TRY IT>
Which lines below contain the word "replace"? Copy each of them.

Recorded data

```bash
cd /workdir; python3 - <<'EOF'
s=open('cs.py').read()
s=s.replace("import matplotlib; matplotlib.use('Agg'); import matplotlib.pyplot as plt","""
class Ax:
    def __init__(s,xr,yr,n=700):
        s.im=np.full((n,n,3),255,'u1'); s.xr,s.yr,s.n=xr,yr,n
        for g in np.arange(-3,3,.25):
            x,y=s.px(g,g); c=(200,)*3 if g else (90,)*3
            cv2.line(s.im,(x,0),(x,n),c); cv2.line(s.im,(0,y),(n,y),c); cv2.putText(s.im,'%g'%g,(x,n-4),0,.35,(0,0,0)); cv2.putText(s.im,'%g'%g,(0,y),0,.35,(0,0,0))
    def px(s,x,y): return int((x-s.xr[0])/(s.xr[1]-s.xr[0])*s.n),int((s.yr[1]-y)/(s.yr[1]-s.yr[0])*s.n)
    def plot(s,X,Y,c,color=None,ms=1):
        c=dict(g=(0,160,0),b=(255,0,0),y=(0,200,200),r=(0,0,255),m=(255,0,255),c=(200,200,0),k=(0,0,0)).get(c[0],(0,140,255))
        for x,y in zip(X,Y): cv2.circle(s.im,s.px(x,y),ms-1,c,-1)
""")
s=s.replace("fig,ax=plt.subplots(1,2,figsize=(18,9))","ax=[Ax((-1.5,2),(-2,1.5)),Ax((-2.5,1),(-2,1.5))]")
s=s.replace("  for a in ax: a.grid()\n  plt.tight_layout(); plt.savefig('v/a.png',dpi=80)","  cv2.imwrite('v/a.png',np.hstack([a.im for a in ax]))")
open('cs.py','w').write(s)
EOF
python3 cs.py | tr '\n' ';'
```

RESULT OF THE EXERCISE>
s=s.replace("import matplotlib; matplotlib.use('Agg'); import matplotlib.pyplot as plt","""
s=s.replace("fig,ax=plt.subplots(1,2,figsize=(18,9))","ax=[Ax((-1.5,2),(-2,1.5)),Ax((-2.5,1),(-2,1.5))]")
s=s.replace("  for a in ax: a.grid()\n  plt.tight_layout(); plt.savefig('v/a.png',dpi=80)","  cv2.imwrite('v/a.png',np.hstack([a.im for a in ax]))")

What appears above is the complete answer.